Yale School of Medicine researchers have revealed the intimate details of a clinical trial of the GABA analog Neurontin (gabapentin) that was long thought to be a "seeding trial" for the drug's makers, Warner-Lambert and Pfizer.
Neurontin was approved by the Food and Drug Administration (FDA) in 1994 for use as an adjunctive medication to control partial seizures. The drug's sponsor, Parke-Davis (now owned by Pfizer), then conducted a phase 4 uncontrolled, unblinded, postmarketing trial known as the Study of Neurontin: Titrate to Effect, Profile of Safety (STEPS) trial, with the stated objective of studying efficacy, safety, tolerability, and quality of life among gabapentin users while determining optimal dosage.
But the STEPS trial—rather than being a clinical investigation—was used primarily to promote gabapentin and increase prescribing among the trial's investigators, and marketing was extensively involved in its planning and implementation, maintained Joseph Ross, M.D. M.H.S., an assistant professor of general internal medicine at the Yale University School of Medicine, and his colleagues in the June 27 Archives of Internal Medicine.
After extensive examination of thousands of documents related to the STEPS trial, produced during 2004 litigation in which Pfizer and Warner-Lambert pleaded guilty to civil and criminal charges of illegal marketing of Neurontin for off-label purposes, Ross and colleagues detailed how Parke-Davis recruited 772 investigators and 2,759 patients for the STEPS trial, fewer than four patients per investigator. Participants gave informed consent to a study "designed to assess the safety and tolerability of doses of Neurontin (gabapentin) from 900 to 3,600 mg daily whose partial seizures are not completely controlled by other drugs," without mention of marketing objectives.
The authors described how Parke-Davis monitored investigators' prescribing of gabapentin during and after the completion of the STEPS trial through analyses completed by its Precision Marketing Department and by IMS Health's Promotrak division, without informing investigators or patients that these analyses would be conducted as part of the study.
The success of the STEPS trial in increasing prescriptions was reported in a June 12, 1996, Parke-Davis memo from its "Epilepsy Marketing Team" titled the "Neurontin Situation Analysis," which described how investigators were "increasing their [Neurontin] shares... and their use of 400 mg capsules."
Ross and colleagues noted that these analyses were conducted prior to the dissemination of any clinical trial results. The STEPS trial did result in two published articles, one in Epilepsia describing the efficacy analysis and one in Seizure describing the safety and tolerability analyses, both generally supportive of the drug.

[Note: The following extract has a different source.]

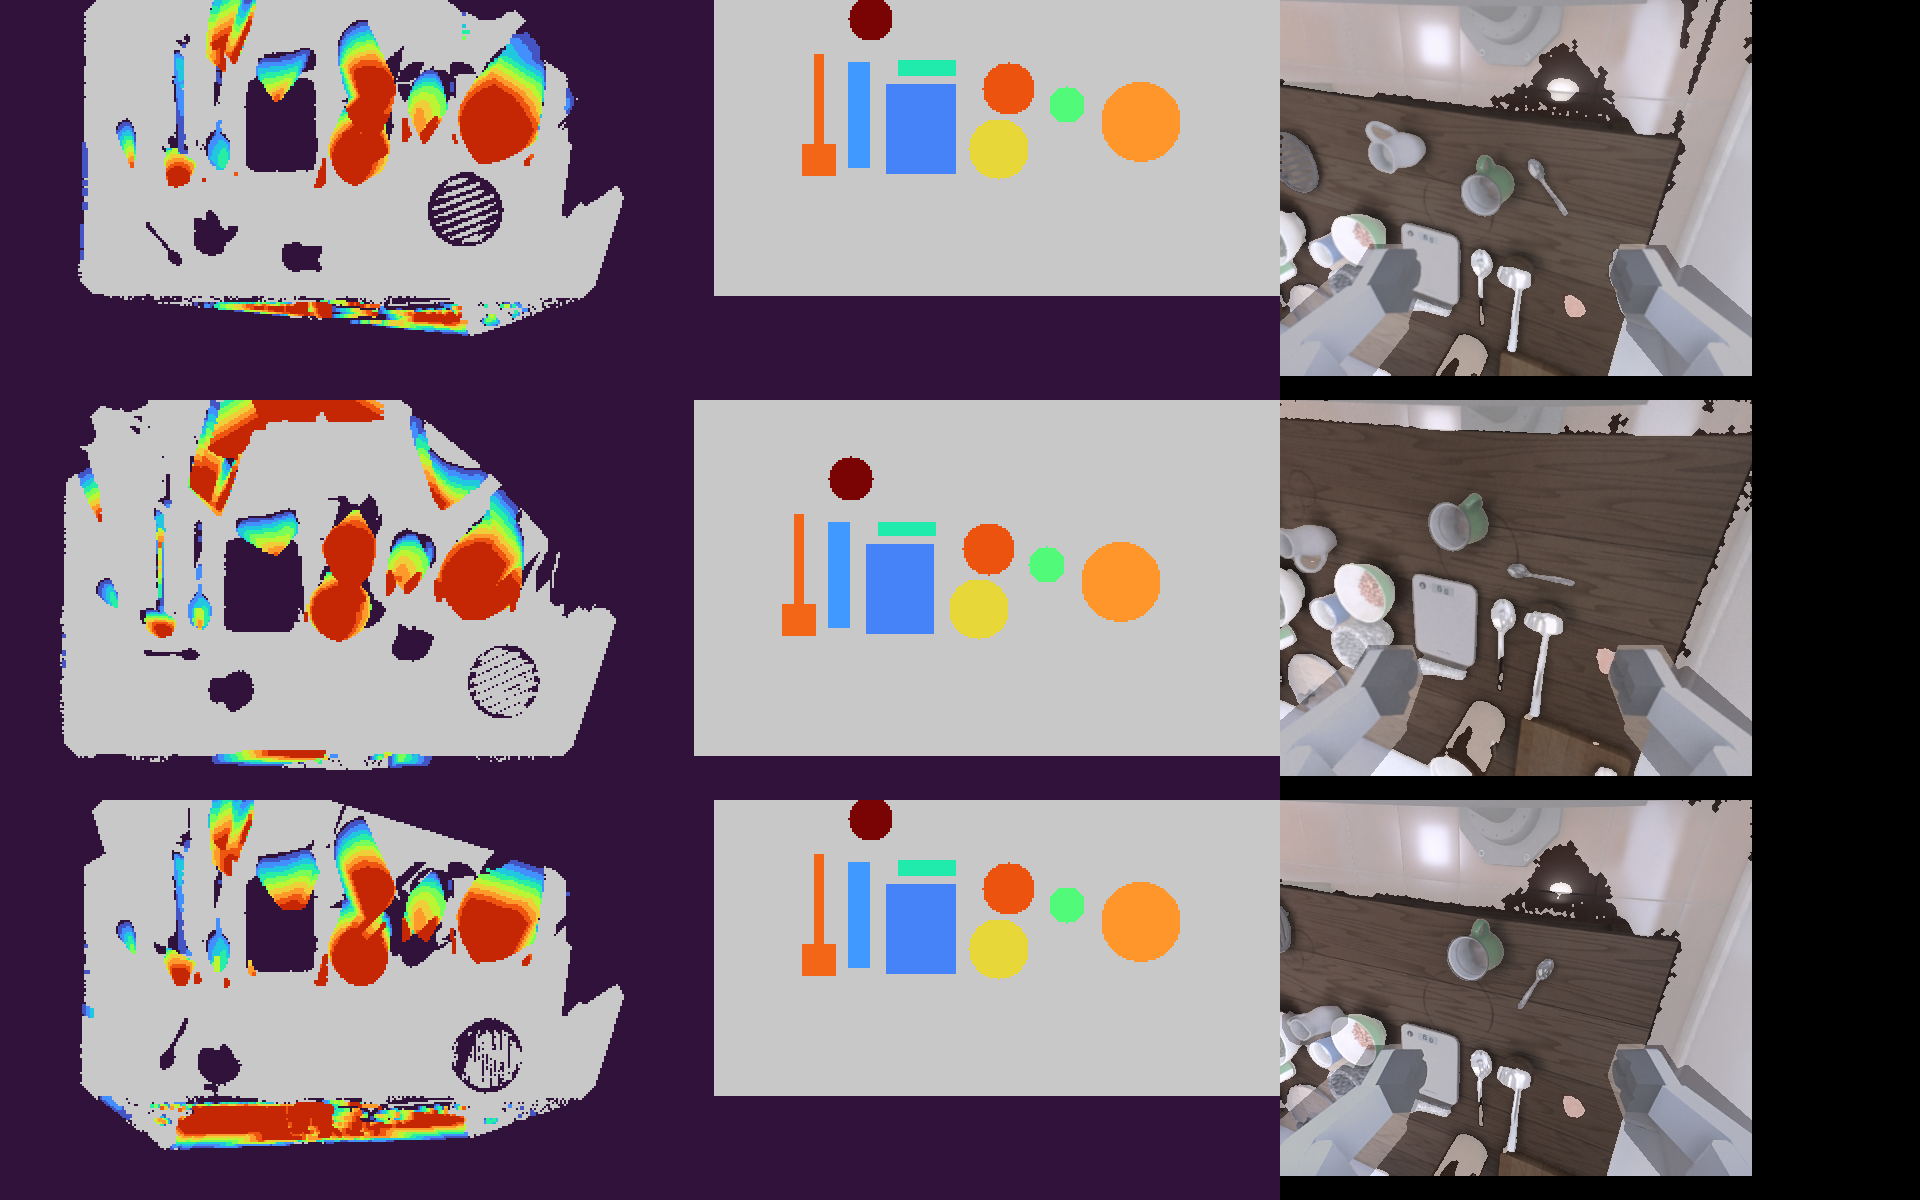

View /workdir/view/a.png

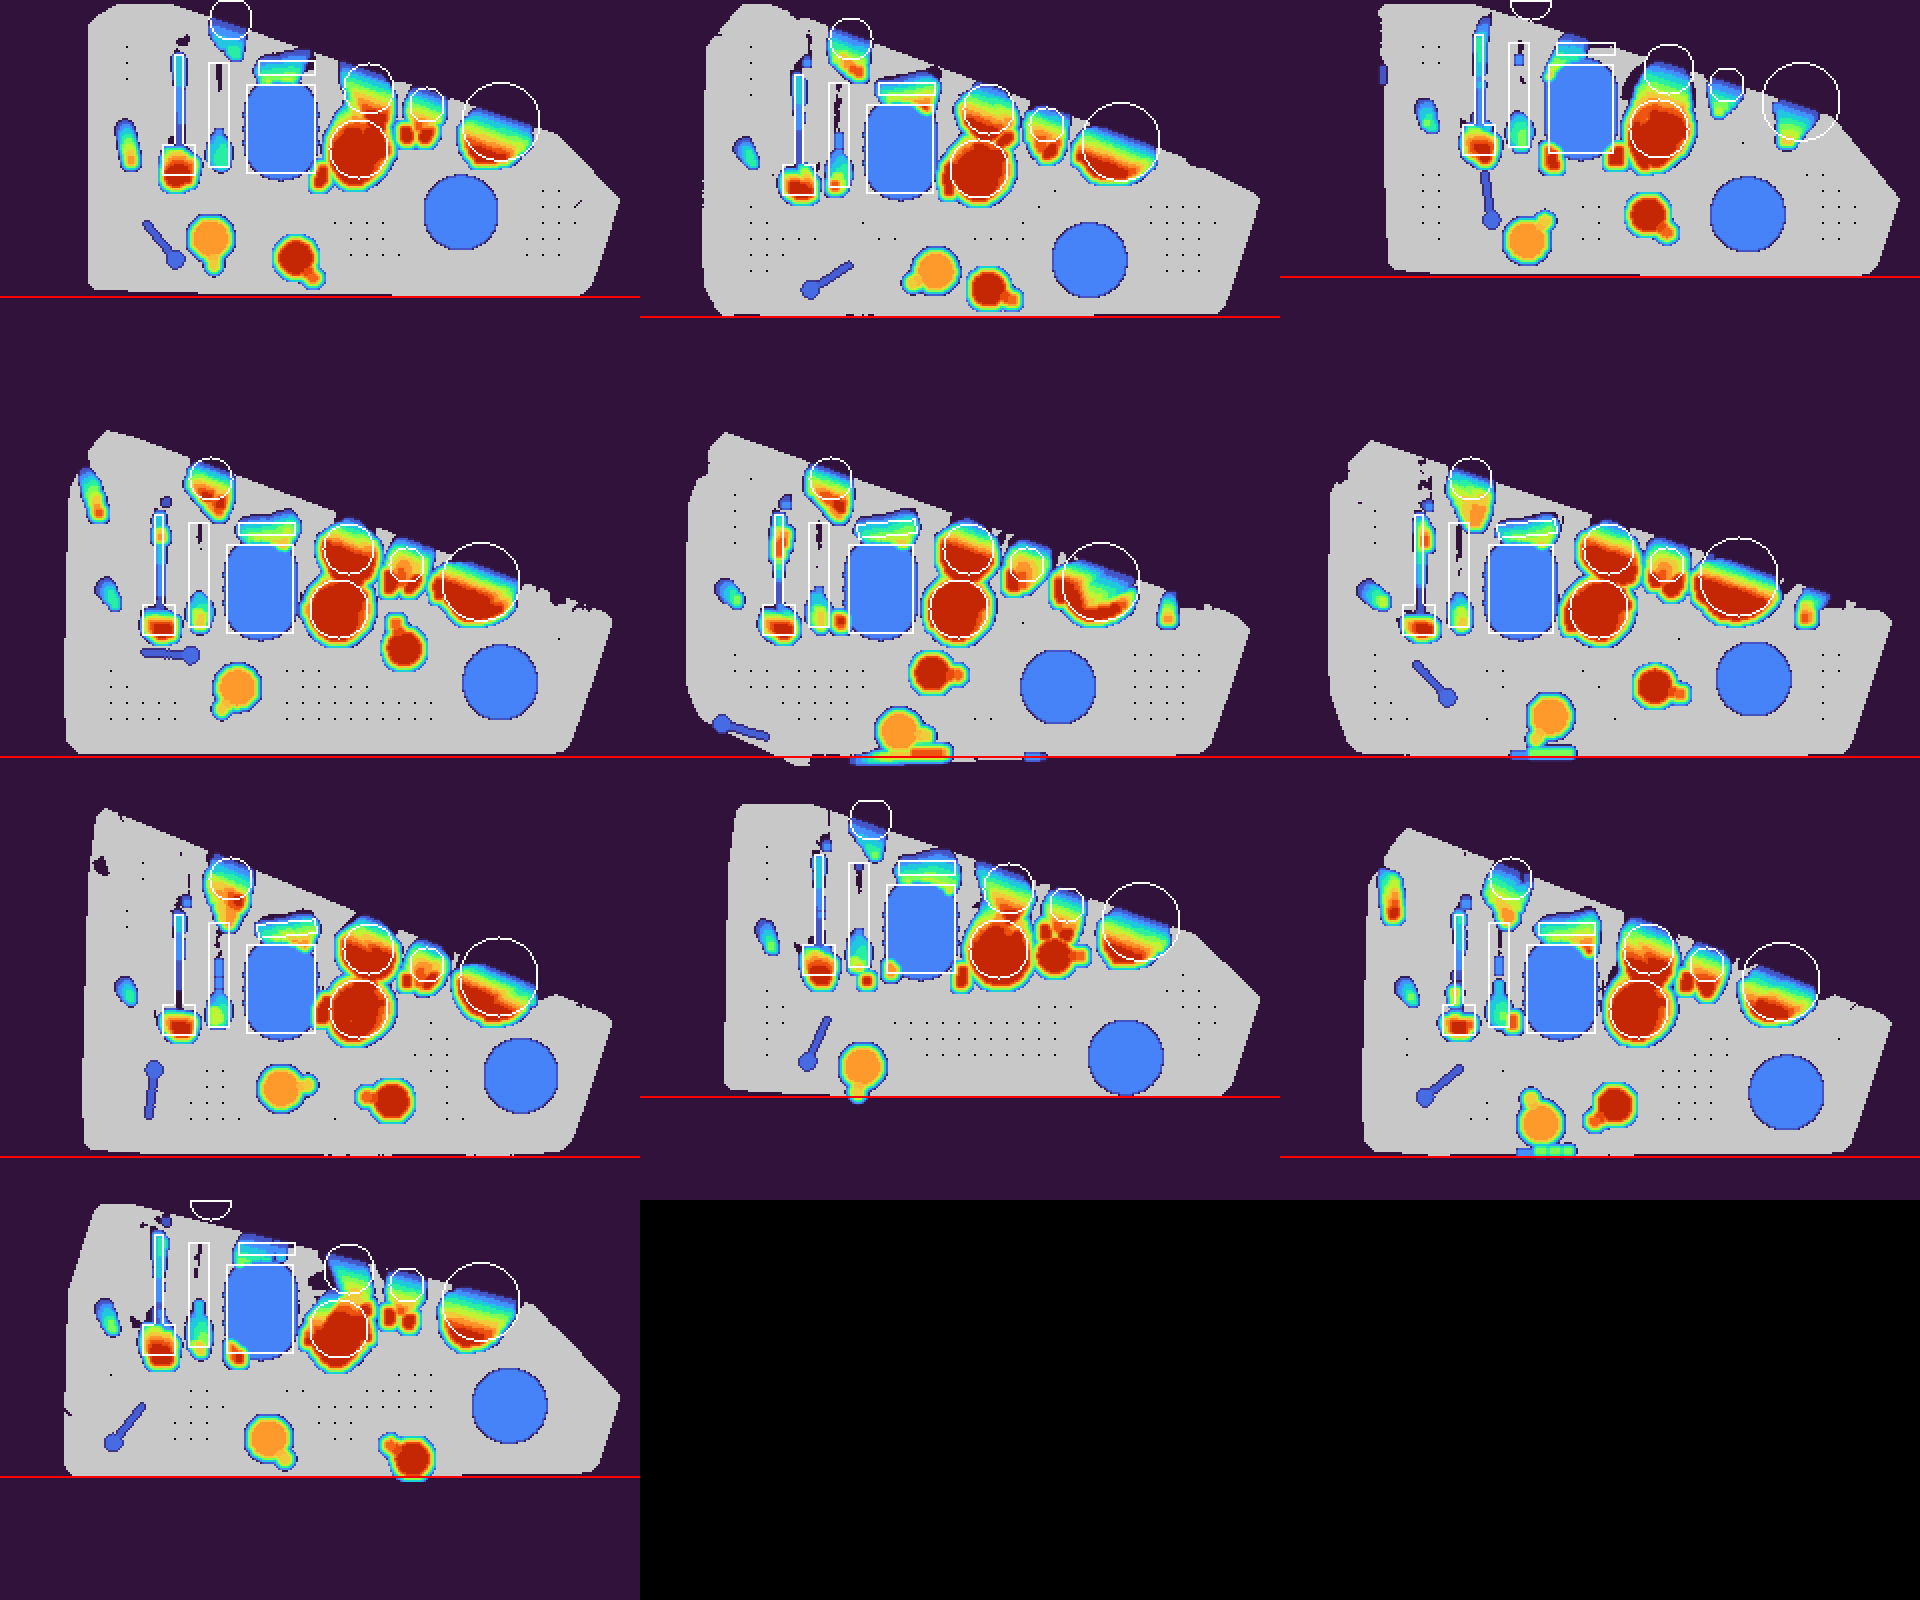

"The STEPS trial was a key component of gabapentin marketing strategy," said the researchers in their report. "Multiple strategic plans cite the STEPS trial itself, as opposed to the anticipated trial findings, as a key marketing tool for the promotion of gabapentin.... Although STEPS was conducted 15 years ago, the ethical issues illustrated by the trial's conduct, and the data gained from Parke-Davis's marketing analyses, have tremendous relevance in today's debates over the limits and consequences of pharmaceutical industry sponsorship of phase 4 postmarketing clinical trials."
In an accompanying editorial, G. Caleb Alexander, M.D., an assistant professor of medicine at the University of Chicago and affiliate faculty of the MacLean Center for Clinical Medical Ethics, expressed his concerns about the revelations of Ross and colleagues.
"The biomedical enterprise depends on good science for its foundation, and good science requires transparency of methods and integrity of purpose," Alexander said. "The very success of the (seeding) trial depends on deception, since few institutional review boards, investigators, clinicians, or patients would willfully participate in a study with marketing objectives and little or no scientific value."
He stressed that "perhaps the greatest cause for concern is that these trials deceive investigators, clinicians, and patients, subverting the scientific process and violating ethical norms."
This project was not supported by external grants or funds. Ross is supported by the National Institute on Aging and the American Federation of Aging Research through the Paul B. Beeson Career Development Award Program.